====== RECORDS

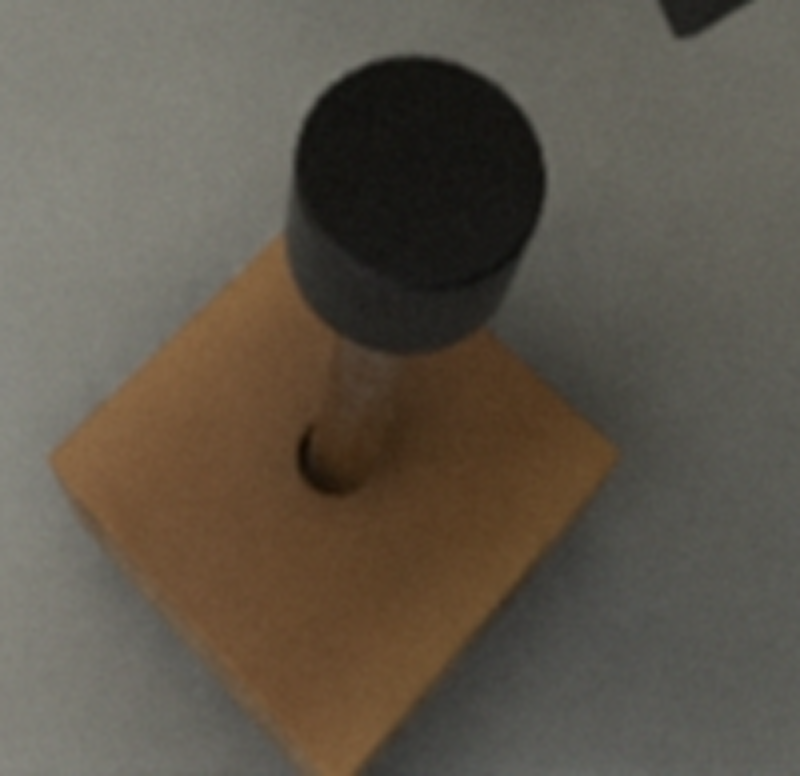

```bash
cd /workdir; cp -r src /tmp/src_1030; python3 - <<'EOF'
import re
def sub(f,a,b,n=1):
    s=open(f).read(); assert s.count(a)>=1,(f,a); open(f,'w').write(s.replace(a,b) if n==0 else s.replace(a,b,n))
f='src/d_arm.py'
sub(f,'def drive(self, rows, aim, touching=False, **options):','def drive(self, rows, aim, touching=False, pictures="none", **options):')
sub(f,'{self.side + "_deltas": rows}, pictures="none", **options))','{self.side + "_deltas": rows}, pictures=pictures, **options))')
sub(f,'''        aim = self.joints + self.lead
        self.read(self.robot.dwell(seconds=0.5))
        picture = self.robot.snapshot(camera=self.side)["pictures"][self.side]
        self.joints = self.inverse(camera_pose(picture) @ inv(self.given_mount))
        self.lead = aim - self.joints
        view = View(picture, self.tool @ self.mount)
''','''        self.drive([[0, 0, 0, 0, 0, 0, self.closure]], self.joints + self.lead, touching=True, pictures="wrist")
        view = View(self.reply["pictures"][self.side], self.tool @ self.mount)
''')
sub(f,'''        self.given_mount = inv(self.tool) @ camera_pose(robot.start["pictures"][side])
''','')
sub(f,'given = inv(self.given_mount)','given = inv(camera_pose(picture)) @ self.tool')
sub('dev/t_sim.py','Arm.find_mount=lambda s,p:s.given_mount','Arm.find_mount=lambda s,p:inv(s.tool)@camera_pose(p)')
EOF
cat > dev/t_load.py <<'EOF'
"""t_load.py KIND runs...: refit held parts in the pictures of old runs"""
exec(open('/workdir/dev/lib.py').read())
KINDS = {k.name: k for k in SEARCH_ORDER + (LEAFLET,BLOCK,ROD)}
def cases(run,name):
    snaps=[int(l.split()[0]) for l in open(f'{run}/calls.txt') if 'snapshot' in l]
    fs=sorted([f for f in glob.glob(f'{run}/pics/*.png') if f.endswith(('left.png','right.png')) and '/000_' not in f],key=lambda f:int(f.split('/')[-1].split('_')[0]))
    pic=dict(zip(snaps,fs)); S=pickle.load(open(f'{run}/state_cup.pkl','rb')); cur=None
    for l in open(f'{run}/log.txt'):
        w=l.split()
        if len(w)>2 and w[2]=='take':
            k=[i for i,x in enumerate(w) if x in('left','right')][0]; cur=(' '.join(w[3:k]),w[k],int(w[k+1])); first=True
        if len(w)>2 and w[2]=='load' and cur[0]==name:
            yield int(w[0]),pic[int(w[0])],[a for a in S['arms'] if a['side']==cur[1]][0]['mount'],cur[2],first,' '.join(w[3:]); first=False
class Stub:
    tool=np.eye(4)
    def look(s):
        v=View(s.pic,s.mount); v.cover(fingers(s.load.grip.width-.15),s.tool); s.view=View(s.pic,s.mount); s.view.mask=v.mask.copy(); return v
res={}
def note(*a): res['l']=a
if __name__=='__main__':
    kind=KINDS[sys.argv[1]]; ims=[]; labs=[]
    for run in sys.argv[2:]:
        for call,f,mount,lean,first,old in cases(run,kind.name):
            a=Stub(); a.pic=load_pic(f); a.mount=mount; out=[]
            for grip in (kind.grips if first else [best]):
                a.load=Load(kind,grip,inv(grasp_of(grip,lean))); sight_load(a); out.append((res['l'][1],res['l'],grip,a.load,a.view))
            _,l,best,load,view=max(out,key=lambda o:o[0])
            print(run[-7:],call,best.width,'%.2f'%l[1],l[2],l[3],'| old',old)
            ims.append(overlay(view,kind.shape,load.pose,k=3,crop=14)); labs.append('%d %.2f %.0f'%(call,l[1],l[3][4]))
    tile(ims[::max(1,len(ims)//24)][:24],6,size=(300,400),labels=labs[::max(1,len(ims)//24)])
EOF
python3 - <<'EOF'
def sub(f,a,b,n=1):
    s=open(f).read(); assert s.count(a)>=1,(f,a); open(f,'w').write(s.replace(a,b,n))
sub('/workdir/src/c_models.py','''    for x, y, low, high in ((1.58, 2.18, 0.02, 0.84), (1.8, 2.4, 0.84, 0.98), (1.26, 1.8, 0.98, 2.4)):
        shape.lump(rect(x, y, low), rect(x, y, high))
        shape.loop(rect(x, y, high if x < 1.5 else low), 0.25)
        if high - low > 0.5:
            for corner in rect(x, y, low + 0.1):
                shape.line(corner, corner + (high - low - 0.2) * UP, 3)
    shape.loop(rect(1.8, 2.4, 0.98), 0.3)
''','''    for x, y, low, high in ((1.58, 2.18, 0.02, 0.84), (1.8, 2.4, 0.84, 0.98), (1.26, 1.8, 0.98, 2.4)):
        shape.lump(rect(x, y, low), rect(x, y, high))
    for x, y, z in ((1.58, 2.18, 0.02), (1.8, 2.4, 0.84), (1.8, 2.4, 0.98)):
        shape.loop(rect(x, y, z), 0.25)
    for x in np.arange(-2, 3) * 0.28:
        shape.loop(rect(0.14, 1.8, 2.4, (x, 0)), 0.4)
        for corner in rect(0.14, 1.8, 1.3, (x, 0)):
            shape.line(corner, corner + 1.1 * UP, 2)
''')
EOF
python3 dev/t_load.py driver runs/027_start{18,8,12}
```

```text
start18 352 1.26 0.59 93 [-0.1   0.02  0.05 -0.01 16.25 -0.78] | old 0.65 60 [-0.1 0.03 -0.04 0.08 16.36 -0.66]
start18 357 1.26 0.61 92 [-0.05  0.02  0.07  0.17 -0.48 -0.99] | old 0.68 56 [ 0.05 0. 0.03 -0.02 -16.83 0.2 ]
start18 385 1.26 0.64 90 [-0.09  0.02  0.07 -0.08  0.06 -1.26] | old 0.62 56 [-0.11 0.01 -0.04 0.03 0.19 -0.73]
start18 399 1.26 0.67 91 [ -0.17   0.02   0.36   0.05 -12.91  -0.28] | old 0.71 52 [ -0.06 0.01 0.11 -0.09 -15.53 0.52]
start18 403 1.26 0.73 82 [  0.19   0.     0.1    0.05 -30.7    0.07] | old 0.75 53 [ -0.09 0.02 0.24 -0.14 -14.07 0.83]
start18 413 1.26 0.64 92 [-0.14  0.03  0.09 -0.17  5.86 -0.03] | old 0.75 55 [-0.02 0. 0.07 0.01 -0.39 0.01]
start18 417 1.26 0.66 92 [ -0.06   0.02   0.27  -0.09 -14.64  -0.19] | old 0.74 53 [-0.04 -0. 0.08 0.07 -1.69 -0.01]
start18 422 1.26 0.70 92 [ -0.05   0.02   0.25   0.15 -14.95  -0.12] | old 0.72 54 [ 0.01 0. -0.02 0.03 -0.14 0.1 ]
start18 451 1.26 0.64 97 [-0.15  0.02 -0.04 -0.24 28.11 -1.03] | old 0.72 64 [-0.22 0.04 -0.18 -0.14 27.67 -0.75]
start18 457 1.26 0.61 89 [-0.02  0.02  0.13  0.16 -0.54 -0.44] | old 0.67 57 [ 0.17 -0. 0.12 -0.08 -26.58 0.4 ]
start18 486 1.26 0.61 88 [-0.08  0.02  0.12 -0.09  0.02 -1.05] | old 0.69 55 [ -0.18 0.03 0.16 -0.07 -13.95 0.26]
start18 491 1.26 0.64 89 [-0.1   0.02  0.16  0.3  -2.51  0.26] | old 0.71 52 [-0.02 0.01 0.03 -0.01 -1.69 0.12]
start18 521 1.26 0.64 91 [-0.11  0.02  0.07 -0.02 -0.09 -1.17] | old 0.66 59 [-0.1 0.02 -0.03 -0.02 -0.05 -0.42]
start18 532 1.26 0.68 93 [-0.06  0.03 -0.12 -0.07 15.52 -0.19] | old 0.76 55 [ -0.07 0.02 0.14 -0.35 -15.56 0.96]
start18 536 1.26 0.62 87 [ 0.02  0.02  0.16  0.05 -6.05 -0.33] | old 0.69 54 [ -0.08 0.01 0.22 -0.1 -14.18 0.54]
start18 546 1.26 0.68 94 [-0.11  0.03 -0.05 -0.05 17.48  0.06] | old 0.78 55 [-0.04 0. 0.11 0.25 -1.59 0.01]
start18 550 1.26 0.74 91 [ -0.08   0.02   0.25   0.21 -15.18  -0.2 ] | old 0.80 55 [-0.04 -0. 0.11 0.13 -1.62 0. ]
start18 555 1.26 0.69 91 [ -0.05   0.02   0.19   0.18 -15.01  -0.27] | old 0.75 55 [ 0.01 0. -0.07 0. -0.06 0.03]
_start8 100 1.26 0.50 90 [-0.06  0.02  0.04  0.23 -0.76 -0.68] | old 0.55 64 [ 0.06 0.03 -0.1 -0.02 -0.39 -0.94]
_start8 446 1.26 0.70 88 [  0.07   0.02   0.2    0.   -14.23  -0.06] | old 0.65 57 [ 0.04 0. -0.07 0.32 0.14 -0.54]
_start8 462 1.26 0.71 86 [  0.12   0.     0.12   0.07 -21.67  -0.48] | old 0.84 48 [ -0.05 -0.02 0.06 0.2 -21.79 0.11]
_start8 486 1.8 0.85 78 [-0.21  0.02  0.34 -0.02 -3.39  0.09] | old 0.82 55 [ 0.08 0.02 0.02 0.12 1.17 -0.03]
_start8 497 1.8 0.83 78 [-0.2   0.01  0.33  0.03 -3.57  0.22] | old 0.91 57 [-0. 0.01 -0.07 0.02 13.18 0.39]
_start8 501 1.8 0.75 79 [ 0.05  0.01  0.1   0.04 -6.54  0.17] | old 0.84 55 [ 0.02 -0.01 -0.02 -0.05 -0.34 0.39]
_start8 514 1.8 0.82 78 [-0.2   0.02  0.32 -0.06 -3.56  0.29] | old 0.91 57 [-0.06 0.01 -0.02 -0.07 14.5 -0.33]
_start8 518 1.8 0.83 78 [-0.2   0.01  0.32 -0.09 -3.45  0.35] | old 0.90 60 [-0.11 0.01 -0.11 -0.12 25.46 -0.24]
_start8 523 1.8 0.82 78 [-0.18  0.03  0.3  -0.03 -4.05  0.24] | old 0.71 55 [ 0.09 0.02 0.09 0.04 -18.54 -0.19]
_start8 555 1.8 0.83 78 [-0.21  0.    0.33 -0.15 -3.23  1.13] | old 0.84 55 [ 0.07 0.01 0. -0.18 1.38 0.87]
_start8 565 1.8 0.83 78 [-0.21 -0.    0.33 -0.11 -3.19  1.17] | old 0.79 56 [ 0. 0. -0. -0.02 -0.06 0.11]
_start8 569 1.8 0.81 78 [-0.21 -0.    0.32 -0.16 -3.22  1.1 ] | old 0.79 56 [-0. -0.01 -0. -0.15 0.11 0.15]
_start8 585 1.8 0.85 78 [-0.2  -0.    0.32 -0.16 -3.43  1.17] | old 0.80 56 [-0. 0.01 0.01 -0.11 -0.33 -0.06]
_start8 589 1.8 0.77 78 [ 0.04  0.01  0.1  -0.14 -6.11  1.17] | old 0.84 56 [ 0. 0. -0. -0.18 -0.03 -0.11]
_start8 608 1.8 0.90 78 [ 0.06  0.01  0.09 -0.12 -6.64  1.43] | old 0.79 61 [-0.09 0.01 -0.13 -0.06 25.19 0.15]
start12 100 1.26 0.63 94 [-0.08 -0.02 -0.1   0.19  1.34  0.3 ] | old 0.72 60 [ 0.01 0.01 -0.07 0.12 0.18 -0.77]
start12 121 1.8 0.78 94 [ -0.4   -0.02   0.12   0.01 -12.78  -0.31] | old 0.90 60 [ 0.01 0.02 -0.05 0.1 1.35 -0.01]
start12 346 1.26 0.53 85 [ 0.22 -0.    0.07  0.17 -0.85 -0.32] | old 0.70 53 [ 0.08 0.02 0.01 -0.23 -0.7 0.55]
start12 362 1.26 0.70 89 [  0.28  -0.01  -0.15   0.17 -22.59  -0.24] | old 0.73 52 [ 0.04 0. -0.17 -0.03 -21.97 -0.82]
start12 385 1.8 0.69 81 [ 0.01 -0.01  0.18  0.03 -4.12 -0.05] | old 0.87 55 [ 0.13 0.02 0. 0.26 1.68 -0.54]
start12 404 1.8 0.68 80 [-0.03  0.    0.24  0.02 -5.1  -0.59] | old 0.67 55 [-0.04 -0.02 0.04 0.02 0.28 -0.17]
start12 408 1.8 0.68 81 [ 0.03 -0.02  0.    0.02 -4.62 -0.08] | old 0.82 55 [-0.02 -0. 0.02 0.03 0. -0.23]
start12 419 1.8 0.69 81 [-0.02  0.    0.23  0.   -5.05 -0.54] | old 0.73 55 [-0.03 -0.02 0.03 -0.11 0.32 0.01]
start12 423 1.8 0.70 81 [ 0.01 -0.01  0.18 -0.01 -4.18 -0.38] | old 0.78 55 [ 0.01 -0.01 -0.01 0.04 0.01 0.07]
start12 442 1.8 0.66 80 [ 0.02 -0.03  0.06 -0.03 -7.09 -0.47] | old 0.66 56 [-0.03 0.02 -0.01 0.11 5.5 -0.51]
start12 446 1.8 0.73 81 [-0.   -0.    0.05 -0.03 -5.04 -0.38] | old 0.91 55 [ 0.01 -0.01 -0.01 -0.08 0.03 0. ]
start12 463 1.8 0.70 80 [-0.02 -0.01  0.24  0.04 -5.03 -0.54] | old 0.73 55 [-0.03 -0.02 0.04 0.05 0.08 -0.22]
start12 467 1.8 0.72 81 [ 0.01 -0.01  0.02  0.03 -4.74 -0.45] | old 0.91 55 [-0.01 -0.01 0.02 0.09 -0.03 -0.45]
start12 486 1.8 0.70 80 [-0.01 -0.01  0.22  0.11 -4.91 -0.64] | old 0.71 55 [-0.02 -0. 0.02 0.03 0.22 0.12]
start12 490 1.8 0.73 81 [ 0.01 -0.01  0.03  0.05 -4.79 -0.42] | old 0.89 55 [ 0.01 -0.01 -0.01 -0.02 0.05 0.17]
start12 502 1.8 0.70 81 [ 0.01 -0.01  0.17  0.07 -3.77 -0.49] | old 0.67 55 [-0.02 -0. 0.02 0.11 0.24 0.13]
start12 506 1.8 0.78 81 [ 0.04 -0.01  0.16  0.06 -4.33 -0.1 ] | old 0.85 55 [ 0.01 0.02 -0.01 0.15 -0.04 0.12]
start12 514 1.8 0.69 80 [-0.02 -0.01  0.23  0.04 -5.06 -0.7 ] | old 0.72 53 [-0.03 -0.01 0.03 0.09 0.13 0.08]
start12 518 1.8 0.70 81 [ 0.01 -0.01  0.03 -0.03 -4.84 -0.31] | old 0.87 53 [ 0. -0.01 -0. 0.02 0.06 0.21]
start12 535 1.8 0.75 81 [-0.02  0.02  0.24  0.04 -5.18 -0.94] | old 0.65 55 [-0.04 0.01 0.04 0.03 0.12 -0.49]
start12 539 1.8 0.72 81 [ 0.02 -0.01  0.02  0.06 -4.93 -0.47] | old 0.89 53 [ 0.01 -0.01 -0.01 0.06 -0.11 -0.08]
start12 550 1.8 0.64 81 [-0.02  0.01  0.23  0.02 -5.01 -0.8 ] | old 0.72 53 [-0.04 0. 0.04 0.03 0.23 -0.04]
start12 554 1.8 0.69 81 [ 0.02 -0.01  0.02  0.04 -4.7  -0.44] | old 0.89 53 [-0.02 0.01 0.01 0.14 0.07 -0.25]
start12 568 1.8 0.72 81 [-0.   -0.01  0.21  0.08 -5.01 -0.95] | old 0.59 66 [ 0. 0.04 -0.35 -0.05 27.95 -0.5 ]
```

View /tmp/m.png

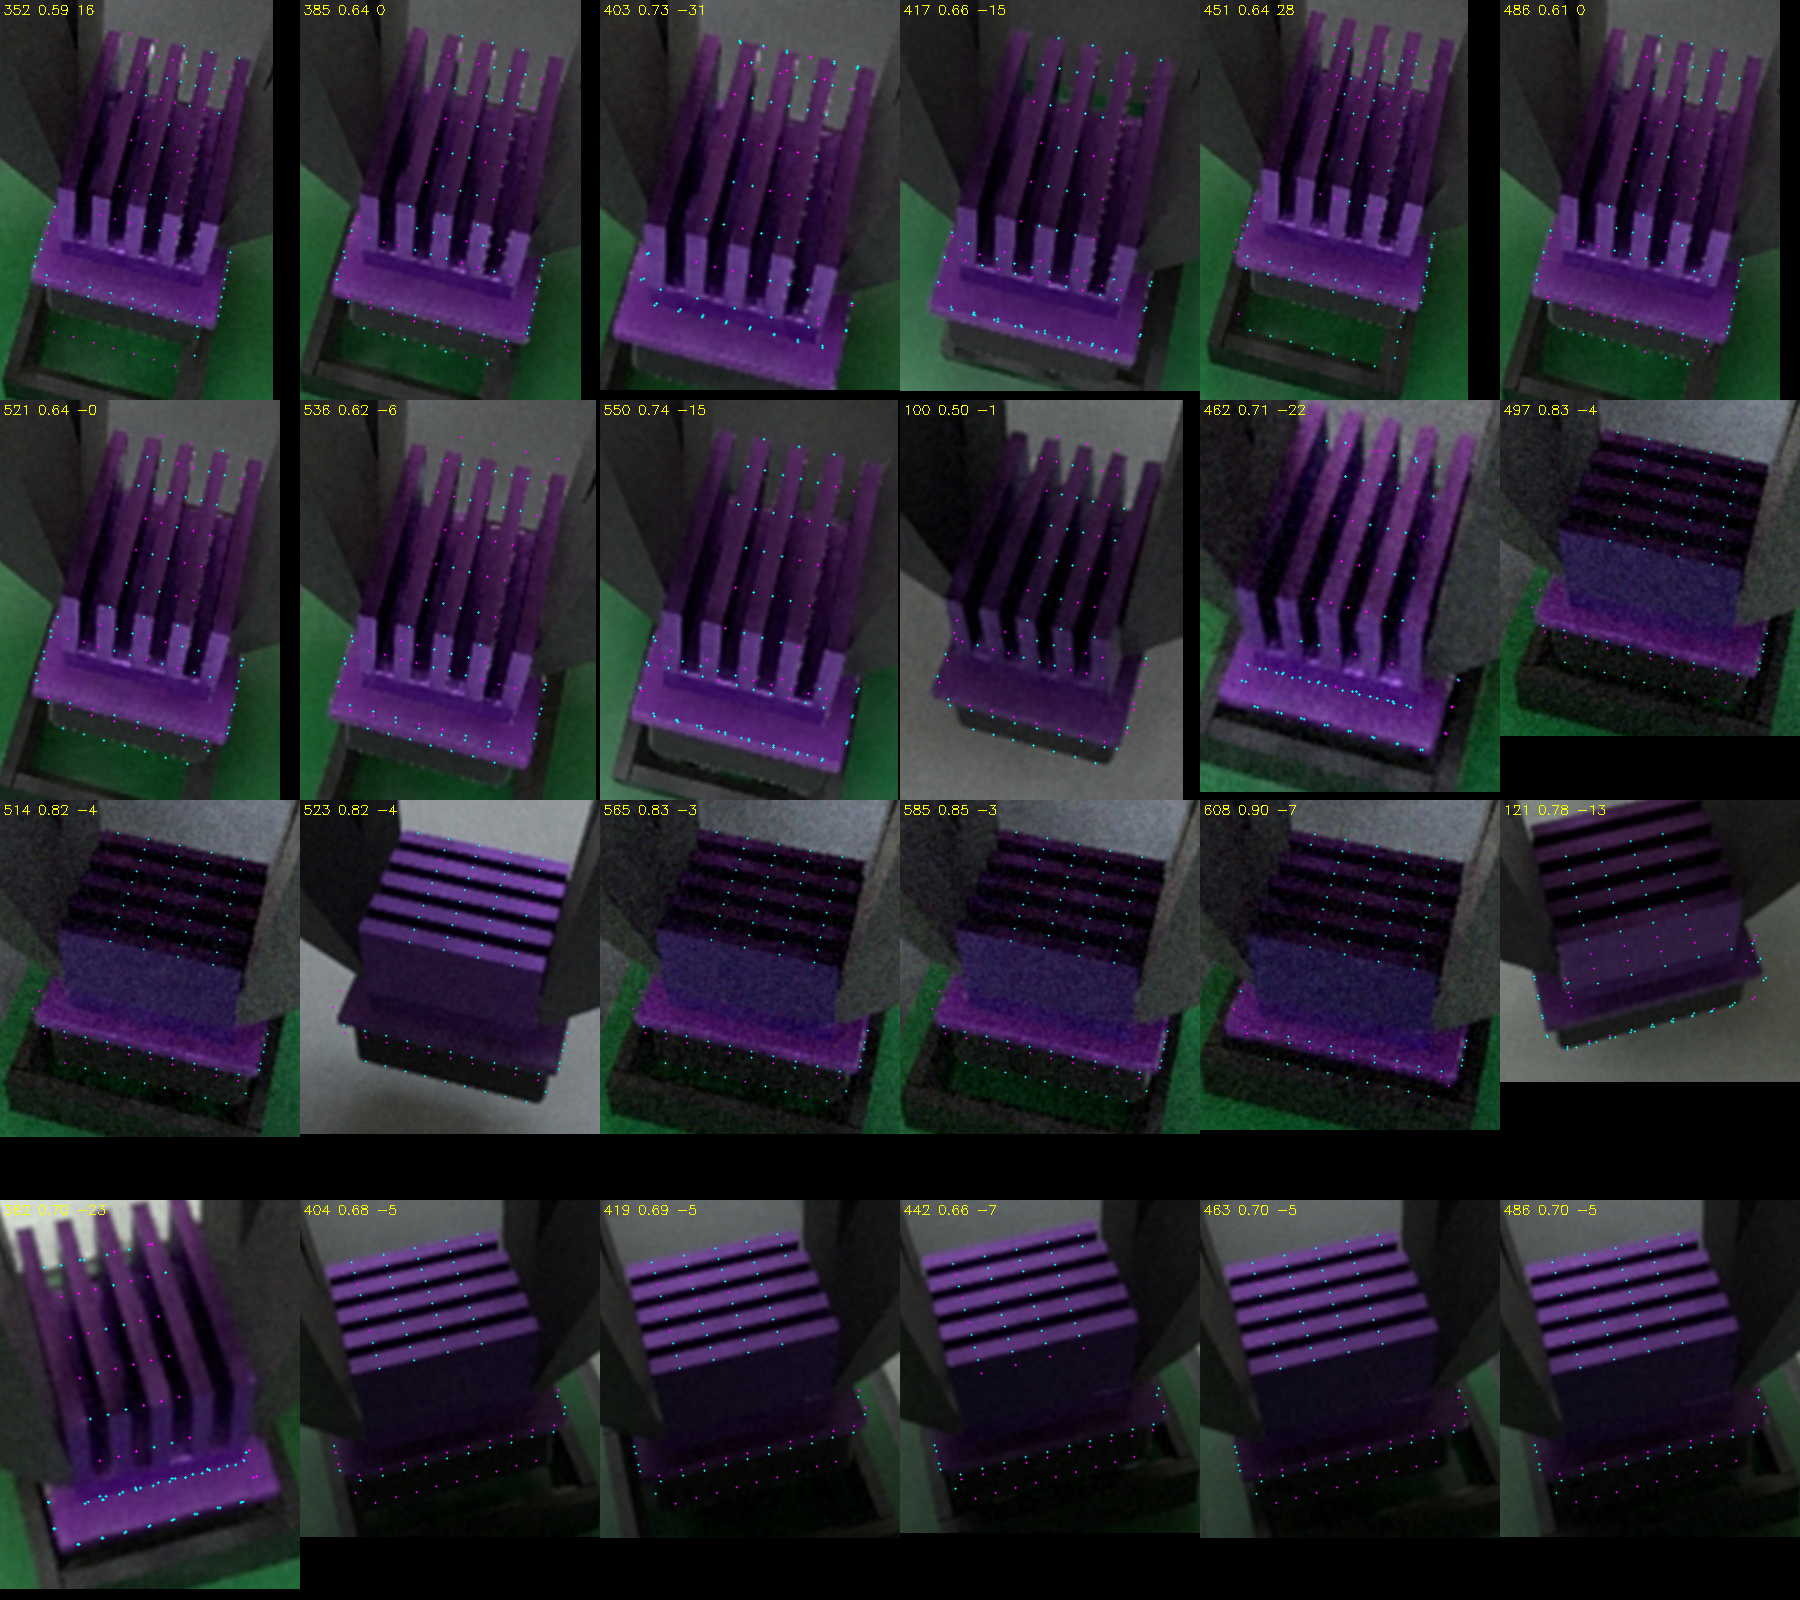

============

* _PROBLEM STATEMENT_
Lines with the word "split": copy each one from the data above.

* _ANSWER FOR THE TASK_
    snaps=[int(l.split()[0]) for l in open(f'{run}/calls.txt') if 'snapshot' in l]
    fs=sorted([f for f in glob.glob(f'{run}/pics/*.png') if f.endswith(('left.png','right.png')) and '/000_' not in f],key=lambda f:int(f.split('/')[-1].split('_')[0]))
        w=l.split()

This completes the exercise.